I compel myself to calm down, breathing slowly until both my heart rate and my treacherous groin are under control. Pushing down the panic that this might happen again, I splash my face and the back of my neck with cold, cold water. Then I catch sight of myself in the mirror and almost let out a laugh of relief. I brush my hair aside and focus on my ruined eye socket. No, there’s no chance of that erection coming back now. And even if it did, one look at my full face would have Noah running for the hills. I breathe a sigh of relief and blink quickly to empty my eyes of self-pity water, as Carl would call it.

I open the door to find Noah leaning against the far wall of the hallway. I nearly jump right out of my skin, a neat trick if I could do it.

“Oh! You scared me.” I notice his blond chest hair glistening in the light and resolutely turn my eyes to the floor.

“Are you okay?” he asks gently.

I nod, my eyes traveling up part of the long length of his exposed lower legs, desperately trying not to notice the shimmering blond hair there, too. I swallow hard once again and force my voice to work. “I’m fine. I’m sorry.”

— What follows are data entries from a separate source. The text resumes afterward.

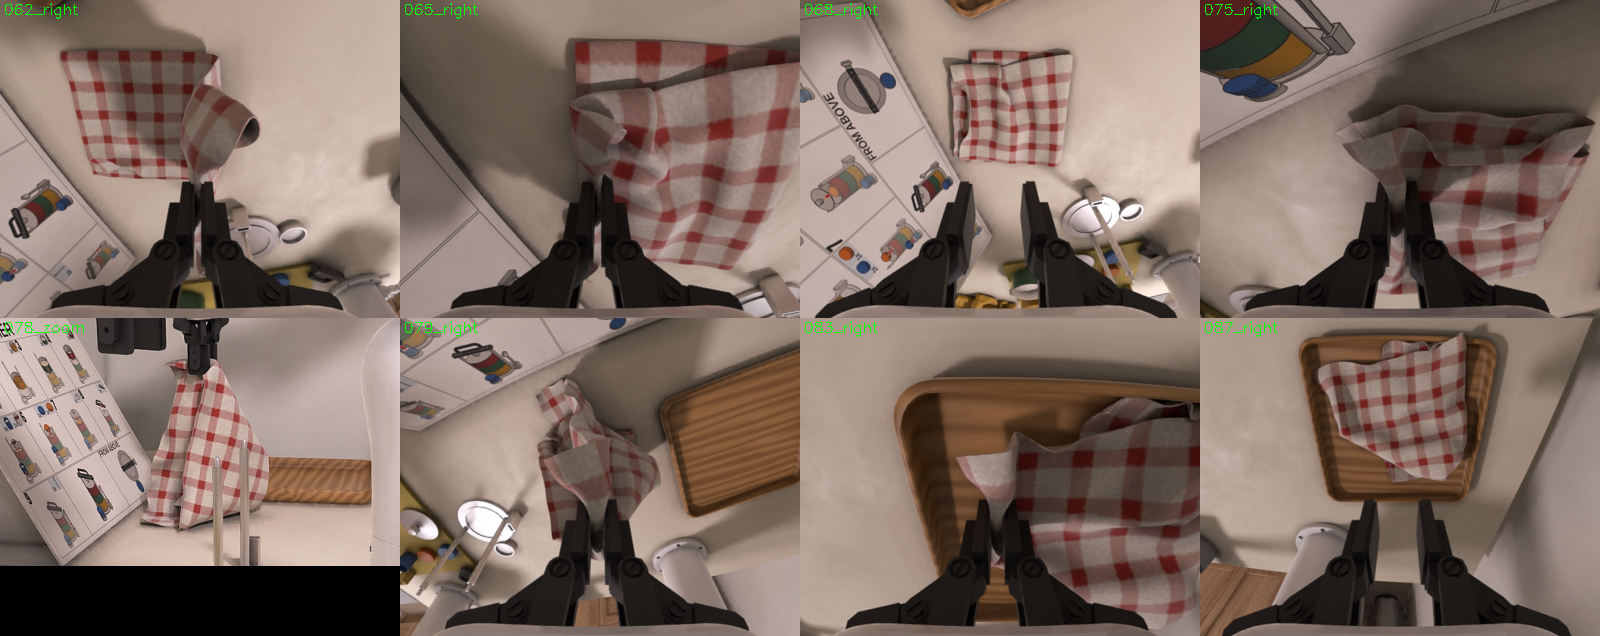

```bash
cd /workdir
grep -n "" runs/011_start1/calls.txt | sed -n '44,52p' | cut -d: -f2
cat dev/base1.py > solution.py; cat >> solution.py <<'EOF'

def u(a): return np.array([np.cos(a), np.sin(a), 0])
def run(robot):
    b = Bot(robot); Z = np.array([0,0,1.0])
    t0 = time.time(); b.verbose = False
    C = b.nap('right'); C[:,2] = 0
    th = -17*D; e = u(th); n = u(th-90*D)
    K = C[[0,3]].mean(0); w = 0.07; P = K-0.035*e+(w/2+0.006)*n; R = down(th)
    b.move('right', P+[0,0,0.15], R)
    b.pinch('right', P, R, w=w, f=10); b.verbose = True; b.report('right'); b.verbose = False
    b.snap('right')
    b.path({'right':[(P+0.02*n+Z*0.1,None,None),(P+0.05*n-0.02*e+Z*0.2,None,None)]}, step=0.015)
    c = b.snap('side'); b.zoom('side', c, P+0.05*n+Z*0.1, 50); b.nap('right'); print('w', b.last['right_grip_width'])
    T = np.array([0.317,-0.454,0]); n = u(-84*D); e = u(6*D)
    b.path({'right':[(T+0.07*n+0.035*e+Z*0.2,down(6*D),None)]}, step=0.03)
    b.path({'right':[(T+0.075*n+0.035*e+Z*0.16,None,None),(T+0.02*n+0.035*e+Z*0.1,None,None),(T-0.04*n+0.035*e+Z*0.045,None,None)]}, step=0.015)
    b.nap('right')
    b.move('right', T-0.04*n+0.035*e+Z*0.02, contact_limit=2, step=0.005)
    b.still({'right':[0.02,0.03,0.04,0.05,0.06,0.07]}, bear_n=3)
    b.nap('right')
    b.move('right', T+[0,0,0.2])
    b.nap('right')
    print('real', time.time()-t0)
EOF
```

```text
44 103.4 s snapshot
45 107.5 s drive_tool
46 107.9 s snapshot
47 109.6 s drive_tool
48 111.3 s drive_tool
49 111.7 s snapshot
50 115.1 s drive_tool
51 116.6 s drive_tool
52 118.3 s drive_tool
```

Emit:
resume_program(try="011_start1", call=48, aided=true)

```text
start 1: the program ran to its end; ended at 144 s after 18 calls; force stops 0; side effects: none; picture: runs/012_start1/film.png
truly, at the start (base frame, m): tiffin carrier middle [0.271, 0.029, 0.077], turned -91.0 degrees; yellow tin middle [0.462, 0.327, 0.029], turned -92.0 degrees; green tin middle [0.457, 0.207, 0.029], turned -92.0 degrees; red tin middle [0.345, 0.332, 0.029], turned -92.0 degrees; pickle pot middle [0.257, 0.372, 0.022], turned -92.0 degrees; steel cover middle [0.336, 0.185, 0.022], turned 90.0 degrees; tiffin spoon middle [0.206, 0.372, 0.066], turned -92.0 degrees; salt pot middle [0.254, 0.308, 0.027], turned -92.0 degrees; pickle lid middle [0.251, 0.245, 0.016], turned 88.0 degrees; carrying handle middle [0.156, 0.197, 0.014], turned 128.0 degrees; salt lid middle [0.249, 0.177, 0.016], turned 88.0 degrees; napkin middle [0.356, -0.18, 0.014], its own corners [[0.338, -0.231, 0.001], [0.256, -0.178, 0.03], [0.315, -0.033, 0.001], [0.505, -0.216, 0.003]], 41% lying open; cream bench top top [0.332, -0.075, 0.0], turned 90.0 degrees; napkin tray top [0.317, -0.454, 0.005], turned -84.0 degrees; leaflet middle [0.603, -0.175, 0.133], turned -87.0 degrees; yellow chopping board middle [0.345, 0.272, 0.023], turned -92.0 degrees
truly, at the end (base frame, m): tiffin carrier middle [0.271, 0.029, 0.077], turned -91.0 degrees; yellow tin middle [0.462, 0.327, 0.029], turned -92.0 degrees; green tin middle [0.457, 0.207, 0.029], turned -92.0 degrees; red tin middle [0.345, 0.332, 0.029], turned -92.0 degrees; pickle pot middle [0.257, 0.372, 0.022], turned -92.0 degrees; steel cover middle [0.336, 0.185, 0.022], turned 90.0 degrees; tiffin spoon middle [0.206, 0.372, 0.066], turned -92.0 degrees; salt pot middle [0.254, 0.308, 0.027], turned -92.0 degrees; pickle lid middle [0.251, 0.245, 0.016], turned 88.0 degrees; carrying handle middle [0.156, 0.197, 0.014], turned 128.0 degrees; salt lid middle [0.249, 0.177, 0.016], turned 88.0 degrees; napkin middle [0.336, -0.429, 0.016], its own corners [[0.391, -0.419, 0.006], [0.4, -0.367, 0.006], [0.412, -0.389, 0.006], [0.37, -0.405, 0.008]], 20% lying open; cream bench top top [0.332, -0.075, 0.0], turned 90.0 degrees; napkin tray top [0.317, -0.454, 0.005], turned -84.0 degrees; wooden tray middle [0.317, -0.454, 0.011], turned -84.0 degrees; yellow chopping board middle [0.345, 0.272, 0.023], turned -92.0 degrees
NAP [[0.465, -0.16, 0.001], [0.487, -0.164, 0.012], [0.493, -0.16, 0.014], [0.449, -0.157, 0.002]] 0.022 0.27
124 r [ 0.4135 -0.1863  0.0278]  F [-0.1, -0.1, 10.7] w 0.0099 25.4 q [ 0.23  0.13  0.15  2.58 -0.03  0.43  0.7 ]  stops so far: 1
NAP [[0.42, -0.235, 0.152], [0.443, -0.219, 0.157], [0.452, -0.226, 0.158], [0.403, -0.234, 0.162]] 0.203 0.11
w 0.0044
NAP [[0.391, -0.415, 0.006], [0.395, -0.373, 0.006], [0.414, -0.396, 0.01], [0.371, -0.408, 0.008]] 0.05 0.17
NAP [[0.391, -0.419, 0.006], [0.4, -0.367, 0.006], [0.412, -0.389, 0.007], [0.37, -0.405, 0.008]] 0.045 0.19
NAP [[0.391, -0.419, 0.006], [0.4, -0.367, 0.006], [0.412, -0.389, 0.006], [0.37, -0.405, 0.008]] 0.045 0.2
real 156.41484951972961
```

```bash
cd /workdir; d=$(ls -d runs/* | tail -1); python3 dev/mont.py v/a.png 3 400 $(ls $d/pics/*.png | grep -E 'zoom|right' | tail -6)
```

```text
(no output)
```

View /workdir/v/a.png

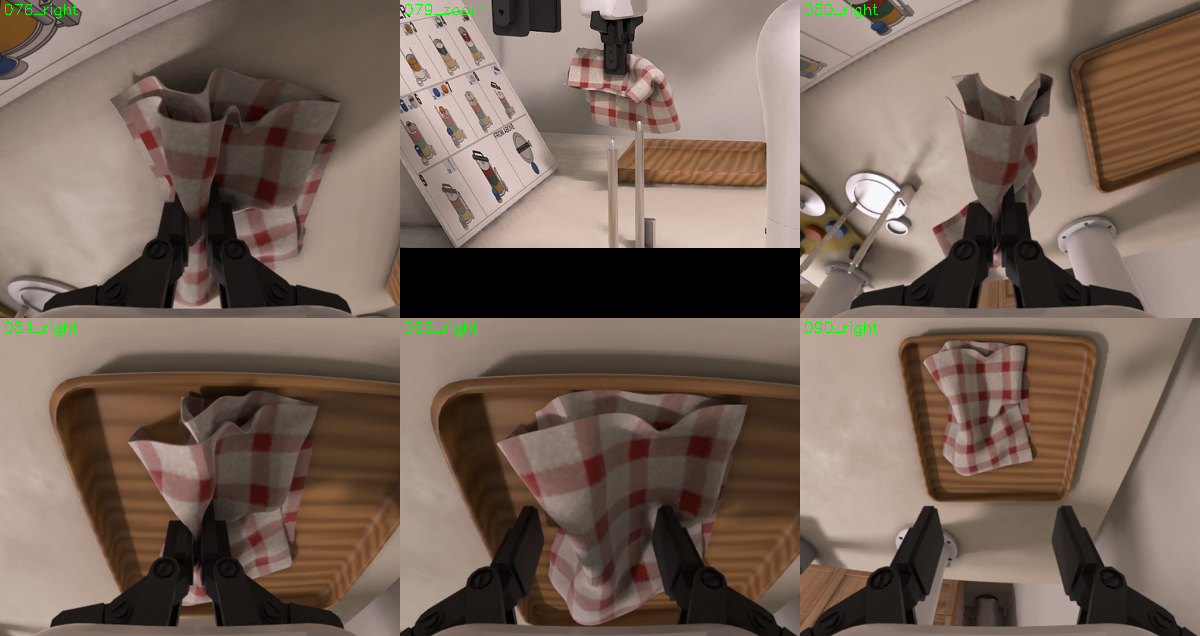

He pushes off the wall and then I feel his finger under my chin, urging me to look up at him. “What are you sorry for?” he asks in that same patient tone.

I tilt my head up but keep my eyes down, newly conscious again of how I look, of who I am, and how insane it is for me to have these feelings for anyone, much less a man like Noah Yates. “I shouldn’t be here,” I whisper.

Noah's hand cups my cheek, his thumb gently stroking my full bottom lip. It’s a gesture I’m more than comfortable with after a month of his kisses, because his thumb on my lips always means his lips will soon follow. “You absolutely should be here,” he whispers back. “I would love for you to be here all the time. You belong here.”

I try to shake my head, but he won’t allow it. Instead, I murmur, “No.”

“Yes,” he answers. I can feel him moving closer, his mouth readying to join with mine. “You belong with me, little one.”

I feel like a volcanic mess inside, torn up, on fire, conflicted in a million ways, but I know I have to be strong enough to stop this madness before my heart erupts. “No. Whatever you think is going on, Noah, it can’t happen. I can’t be that guy.” I put my hand to his chest to push him away, but he’s so warm and solid and sleek beneath my fingertips. I close my eyes, in defeat or defense, I’m not sure, but it doesn’t matter.

“It’s already happening, sweetheart. It has been for a while,” he whispers just before his mouth makes contact with mine. He keeps the kiss slow and easy, not demanding or asking for more than I can give, just gently pursuing like always.

I can’t help it; I can’t stop myself. He feels too good, too strong and solid and
real
. I moan and lean into the kiss, clutching at the silky material of his shirt to bring him closer.

His arms come around my waist and urge me closer. He lets me take the steps to bring our bodies together, never forcing, only requesting. But when I do take those steps, he groans and deepens the kiss, his tongue asking mine to play. His arms hold me tight against him and I feel safer, more secure, and more complete than I ever have.

Finally he breaks the kiss and rests his forehead against mine. He smiles softly at my shuddering breath and I can’t help but mirror the expression. He brushes my bangs away from my face and I slam my eyes closed, going absolutely rigid in his arms, waiting for the rejection, hoping it won’t hurt too much, but knowing it will.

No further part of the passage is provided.